Not all objectivity was thought-free, some was more thought-controlled, even in the realm of American historical scholarship. As W. E. B. Du Bois (1935) stated in his Black Reconstruction in America: 1860-1890:

Three-fourths of the testimony against the Negro in Reconstruction is on the unsupported evidence of men who hated and despised Negroes and regarded it as loyalty to blood, patriotism to country, and filial tribute to the fathers to lie, steal or kill in order to discredit these black folk.” (26)

Such testimony also formed the basis of histories that dominated American History texts well into the 1960’s and beyond. “Revisionism” with regard to Reconstruction (normally taken as 1866 through 1877) in America, save for the lone voice of Du Bois, began in the mid-1960’s with the scholarship of Kenneth M. Stampp. Two world wars, a cold war, immigration, the civil rights movement and the Vietnam War all have had a role in what Novick describes as a “crisis of historicism.”
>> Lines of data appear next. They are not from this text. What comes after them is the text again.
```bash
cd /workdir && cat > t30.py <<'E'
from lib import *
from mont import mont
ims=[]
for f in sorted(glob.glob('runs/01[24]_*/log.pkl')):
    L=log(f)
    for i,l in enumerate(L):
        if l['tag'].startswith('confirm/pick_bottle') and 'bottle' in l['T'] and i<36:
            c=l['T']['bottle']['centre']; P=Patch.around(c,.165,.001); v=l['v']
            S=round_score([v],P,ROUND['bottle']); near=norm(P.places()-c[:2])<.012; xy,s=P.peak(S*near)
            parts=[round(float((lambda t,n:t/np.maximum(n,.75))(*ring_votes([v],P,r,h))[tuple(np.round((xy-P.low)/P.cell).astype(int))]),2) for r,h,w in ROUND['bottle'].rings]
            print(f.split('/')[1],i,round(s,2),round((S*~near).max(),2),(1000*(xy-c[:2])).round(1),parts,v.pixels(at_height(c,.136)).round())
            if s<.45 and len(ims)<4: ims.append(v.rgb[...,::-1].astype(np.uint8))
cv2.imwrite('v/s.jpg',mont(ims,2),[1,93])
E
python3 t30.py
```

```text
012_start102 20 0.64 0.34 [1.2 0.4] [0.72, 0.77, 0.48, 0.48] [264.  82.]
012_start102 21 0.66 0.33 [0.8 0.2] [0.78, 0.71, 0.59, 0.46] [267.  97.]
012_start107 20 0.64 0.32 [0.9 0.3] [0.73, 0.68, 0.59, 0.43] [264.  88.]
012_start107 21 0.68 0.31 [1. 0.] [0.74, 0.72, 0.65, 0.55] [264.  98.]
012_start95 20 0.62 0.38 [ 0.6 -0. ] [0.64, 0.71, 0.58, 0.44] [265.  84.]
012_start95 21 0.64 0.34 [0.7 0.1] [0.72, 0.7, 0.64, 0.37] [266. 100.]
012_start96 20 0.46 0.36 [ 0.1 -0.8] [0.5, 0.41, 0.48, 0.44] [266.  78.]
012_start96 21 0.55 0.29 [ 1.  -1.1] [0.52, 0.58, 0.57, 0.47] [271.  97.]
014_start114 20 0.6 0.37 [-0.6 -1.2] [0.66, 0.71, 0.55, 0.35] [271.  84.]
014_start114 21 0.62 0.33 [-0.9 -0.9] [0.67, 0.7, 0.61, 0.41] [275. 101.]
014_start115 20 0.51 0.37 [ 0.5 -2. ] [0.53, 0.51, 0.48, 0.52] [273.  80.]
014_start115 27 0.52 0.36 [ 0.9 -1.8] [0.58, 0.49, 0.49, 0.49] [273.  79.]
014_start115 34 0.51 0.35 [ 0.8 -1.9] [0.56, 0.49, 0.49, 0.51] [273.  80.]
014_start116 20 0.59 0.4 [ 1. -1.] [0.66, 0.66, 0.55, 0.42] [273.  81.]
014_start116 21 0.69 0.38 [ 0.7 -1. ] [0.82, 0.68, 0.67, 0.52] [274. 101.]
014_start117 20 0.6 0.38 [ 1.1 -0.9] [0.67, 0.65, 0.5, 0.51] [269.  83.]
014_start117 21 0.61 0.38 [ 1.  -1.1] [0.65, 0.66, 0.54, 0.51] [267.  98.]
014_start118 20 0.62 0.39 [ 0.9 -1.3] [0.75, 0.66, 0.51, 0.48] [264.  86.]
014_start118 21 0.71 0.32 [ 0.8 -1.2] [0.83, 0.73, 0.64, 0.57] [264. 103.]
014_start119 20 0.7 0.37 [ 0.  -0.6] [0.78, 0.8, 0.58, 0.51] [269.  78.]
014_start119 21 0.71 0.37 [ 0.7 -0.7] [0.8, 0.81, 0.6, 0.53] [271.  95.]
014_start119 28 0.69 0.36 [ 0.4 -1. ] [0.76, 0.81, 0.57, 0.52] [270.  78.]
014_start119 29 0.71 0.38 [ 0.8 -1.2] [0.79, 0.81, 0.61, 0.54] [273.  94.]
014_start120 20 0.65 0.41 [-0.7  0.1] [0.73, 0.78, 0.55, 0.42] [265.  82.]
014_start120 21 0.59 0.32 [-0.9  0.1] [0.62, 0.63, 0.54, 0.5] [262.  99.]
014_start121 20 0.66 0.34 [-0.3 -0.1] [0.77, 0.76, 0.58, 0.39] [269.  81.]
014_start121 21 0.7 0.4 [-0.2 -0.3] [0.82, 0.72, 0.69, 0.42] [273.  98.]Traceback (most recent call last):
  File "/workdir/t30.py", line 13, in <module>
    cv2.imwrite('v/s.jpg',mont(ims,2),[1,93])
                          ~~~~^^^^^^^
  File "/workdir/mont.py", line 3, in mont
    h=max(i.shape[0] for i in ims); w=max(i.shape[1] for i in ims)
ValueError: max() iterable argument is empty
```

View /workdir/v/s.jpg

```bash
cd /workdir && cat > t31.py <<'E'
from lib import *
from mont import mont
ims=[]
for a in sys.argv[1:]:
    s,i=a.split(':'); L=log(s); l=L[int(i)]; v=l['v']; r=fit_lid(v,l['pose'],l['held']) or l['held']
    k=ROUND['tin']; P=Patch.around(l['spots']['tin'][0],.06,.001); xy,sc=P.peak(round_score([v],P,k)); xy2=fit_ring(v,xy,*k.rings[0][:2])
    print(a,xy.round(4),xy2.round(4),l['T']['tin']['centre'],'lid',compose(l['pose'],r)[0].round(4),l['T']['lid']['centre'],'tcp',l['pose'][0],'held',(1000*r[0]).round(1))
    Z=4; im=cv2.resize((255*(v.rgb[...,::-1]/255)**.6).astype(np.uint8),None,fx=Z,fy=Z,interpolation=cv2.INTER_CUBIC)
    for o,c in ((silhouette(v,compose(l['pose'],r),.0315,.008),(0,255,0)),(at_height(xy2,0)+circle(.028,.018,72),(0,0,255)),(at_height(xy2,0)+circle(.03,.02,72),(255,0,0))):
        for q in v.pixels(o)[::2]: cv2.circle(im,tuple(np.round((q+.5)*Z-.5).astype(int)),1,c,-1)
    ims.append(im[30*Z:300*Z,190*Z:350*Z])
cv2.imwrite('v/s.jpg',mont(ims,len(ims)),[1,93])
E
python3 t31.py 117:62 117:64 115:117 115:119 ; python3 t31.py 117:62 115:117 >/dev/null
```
It ceased to be axiomatic that the scholar’s or scientist’s task was to represent accurately what was “out there.” Most crucially, and across the board, the notion of a determinate and unitary truth about the physical or social world, approachable if not ultimately reachable, came to be seen by a growing number of scholars as a chimera. And with skepticism about the telos, the meaning of “progress” in science and scholarship became problematic (27).